So it was with excitement and wariness that Sanjeev let Rai help him into the rig. He knew all the snaps and grips, he had tightened the straps and pulled snug the motion sensors a hundred times, but Rai doing it made it special, made Sanjeev a robotwallah.

‘You might find this a little freaky,’ Rai said as he settled the helmet over Sanjeev’s head. For an instant it was black-out, deafness as the phonobuds sought out his eardrums. ‘They’re working on this new thing, some kind of bone induction thing so they can send the pictures and sounds straight into your brain,’ he heard Rai’s voice say on the com. ‘But I don’t think we’ll get it in time. Now, just stand there and don’t shoot anything.’

The warning was still echoing in Sanjeev’s inner ear as he blinked and found himself standing outside a school compound in a village so like Ahraura that he instinctively looked for Mrs Mawji and Shree the holy red calf. Then he saw that the school was deserted, its roof gone, replaced with military camouflage sheeting. The walls were pocked with bullets down to the brickwork. Siva and Krishna with his flute had been hastily painted on the intact mud plaster, and the words, 13th Mechanised Sowar: Section Headquarters. There were men in smart, tightly belted uniforms with moustaches and bamboo lathis. Women with brass water pots and men on bicycles passed the open gate. By stretching Sanjeev found he could elevate his sensory rig to crane over the wall. A village, an Ahraura, but too poor to even avoid war. On his left a robot stood under a dusty neem tree. I must be one of those, Sanjeev thought; a General Dynamics A8330 Syce; a mean, skeletal desert-rat of a thing on two vicious clawed feet, a heavy sensory crown and two gatling arms – fully interchangeable with gas shells or slime guns for policing work, he remembered from War Mecha’s October 2023 edition.
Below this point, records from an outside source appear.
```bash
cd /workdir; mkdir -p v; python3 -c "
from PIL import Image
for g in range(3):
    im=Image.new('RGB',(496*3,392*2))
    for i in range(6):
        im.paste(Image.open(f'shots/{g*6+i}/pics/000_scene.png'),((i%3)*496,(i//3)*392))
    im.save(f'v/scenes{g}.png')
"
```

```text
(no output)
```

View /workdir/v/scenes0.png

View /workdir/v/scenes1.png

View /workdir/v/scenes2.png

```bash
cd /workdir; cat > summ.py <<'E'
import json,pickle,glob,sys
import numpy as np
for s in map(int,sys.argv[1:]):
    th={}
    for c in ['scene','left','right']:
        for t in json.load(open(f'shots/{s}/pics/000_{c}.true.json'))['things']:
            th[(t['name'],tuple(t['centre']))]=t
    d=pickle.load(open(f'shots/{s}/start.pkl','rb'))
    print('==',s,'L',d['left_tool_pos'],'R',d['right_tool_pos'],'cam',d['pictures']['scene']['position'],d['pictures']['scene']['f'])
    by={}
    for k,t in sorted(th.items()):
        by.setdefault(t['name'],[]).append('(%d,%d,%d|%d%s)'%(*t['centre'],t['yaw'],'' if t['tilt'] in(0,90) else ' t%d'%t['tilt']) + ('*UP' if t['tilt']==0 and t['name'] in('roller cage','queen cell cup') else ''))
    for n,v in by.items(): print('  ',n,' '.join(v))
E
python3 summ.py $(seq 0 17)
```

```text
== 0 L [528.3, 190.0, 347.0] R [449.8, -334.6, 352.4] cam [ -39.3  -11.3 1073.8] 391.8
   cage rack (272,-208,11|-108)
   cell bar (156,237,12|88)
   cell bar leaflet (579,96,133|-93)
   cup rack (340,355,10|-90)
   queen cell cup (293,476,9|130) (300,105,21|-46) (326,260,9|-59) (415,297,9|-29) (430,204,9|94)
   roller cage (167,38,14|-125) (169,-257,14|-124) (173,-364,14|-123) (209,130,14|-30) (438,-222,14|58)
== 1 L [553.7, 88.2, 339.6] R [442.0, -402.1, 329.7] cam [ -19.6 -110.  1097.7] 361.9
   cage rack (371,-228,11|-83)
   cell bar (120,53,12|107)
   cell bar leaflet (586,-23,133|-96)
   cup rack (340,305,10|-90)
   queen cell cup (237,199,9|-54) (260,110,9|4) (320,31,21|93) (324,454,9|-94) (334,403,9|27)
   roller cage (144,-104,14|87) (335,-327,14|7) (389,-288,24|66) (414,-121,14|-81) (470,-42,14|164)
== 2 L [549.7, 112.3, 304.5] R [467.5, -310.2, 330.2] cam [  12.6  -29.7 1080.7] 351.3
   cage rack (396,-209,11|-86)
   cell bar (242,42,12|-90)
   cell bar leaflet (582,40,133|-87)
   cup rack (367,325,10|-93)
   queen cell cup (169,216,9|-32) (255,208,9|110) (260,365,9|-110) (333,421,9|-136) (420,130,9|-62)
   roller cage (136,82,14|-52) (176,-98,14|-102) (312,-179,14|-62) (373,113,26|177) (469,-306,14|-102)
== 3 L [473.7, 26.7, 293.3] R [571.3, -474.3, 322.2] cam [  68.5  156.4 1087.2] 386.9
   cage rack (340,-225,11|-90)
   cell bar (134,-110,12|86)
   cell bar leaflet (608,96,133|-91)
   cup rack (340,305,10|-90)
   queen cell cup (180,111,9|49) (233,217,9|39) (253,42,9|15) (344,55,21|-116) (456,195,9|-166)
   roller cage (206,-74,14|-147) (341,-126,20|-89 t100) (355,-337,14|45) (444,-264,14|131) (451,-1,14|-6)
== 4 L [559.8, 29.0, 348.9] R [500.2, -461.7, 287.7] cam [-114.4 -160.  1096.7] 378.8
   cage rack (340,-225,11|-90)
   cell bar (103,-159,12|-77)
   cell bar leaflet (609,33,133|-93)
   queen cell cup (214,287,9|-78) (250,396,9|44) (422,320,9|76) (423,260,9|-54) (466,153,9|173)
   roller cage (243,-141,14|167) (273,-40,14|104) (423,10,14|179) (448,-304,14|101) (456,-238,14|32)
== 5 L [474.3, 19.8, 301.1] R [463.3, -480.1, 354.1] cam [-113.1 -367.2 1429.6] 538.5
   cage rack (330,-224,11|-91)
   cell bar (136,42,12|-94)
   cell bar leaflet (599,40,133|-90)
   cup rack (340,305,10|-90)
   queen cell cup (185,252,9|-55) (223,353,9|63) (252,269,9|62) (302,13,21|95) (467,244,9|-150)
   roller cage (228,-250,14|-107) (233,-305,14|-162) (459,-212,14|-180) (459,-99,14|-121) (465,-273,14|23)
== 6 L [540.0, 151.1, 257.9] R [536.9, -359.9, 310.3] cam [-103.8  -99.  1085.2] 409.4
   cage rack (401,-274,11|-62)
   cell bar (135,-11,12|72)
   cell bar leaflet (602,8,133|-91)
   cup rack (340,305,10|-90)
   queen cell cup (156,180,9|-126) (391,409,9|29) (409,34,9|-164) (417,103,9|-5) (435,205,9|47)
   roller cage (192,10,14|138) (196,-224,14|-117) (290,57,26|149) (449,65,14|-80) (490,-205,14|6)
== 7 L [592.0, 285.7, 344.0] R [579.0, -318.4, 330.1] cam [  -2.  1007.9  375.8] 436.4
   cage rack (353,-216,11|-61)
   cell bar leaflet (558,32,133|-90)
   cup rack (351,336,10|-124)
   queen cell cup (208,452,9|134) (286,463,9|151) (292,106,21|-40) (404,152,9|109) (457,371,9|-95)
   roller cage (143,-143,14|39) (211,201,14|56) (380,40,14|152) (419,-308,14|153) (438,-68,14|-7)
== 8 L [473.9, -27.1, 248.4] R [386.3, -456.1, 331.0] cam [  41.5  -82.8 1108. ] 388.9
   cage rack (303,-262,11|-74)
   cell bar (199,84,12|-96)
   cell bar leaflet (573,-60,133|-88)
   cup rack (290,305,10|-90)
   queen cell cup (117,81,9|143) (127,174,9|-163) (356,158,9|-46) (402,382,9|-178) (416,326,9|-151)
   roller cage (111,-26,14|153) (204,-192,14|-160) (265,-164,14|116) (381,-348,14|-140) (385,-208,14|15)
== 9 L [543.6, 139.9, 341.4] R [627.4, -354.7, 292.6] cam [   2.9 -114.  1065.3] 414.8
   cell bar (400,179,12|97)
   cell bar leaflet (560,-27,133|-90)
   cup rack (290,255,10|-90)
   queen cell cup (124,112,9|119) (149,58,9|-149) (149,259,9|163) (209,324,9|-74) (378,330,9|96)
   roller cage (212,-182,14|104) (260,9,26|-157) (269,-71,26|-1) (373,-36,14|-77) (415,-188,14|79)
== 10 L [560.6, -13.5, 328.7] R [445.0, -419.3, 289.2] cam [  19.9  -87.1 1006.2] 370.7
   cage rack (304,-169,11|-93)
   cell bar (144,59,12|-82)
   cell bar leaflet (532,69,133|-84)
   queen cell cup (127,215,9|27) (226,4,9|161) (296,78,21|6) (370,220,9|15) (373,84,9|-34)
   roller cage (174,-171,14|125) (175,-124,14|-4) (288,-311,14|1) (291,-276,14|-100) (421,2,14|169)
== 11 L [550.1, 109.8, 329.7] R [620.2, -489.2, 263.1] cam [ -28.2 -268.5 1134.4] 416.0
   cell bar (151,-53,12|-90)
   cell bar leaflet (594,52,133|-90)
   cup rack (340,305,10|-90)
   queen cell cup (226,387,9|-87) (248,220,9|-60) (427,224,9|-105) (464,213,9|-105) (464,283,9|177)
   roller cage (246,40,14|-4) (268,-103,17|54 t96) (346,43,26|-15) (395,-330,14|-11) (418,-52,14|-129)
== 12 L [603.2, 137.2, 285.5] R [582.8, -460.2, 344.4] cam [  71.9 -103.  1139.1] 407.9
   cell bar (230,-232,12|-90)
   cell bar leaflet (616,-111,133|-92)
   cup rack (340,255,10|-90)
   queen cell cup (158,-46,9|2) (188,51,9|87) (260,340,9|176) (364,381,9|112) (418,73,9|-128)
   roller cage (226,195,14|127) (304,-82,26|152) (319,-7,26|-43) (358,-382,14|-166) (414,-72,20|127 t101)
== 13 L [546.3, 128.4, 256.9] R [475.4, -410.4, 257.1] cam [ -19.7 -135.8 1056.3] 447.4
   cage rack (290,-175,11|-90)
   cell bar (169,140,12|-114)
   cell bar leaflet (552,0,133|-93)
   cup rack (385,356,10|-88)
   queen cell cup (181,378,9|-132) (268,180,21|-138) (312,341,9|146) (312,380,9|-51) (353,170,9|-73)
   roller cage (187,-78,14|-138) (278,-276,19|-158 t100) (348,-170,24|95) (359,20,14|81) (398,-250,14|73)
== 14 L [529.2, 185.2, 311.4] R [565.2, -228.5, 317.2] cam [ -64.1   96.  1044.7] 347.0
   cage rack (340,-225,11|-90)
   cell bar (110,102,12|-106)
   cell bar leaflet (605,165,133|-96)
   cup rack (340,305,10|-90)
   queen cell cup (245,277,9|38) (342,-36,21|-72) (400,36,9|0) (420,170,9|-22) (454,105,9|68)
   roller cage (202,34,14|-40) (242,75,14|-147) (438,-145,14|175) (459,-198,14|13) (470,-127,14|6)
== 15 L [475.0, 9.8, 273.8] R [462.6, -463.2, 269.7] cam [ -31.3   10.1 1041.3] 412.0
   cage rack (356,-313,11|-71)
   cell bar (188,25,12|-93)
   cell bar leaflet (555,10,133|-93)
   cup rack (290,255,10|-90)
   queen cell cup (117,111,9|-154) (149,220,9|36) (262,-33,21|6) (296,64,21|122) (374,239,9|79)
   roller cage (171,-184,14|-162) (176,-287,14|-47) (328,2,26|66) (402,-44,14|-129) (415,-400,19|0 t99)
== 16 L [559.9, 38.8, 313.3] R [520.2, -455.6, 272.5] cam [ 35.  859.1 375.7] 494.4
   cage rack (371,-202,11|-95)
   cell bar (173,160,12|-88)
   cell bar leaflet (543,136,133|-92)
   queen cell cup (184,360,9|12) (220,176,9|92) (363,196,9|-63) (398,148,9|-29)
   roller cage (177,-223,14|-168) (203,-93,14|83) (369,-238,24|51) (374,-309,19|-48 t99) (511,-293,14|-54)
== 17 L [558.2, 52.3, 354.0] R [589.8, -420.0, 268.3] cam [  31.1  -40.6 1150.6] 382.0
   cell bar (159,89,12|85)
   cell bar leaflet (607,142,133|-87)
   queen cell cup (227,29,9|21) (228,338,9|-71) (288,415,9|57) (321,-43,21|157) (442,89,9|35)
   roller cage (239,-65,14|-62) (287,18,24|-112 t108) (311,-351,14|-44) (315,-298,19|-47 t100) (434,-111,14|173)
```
Sanjeev glanced down at his own feet. Icons opened across his field of vision like blossoming flowers: location elevation temperature, ammunition load-out, the level of methane in his fuel tanks, tactical and strategic satmaps – he seemed to be in south-west Bihar – but what fascinated Sanjeev was that if he formed a mental picture of lifting his Sanjeev-foot, his Syce-claw would lift from the dust.

Go on try it it’s a quiet day you’re on sentry duty in some cow-shit Bihar village.

Forward, he willed. The bot took one step, two. Walk, Sanjeev commanded. There. The robot walked jauntily toward the gate. No one in the street of shattered houses looked twice as he stepped among them. This is great! Sanjeev thought as he strolled down the street, then, This is like a game. Doubt then: So how do I even know this war is happening? A step too far; the Syce froze a hundred metres from the Ganesh temple, turned and headed back to its sentry post. What what what what what? he yelled in his head.

‘The onboard aeai took over,’ Rai said, his voice startling as a firecracker inside his helmet. Then the village went black and silent and Sanjeev was blinking in the ugly low-energy neons of the Kali Cavalry battle room, Rai gently unfastening the clips and snaps and strappings.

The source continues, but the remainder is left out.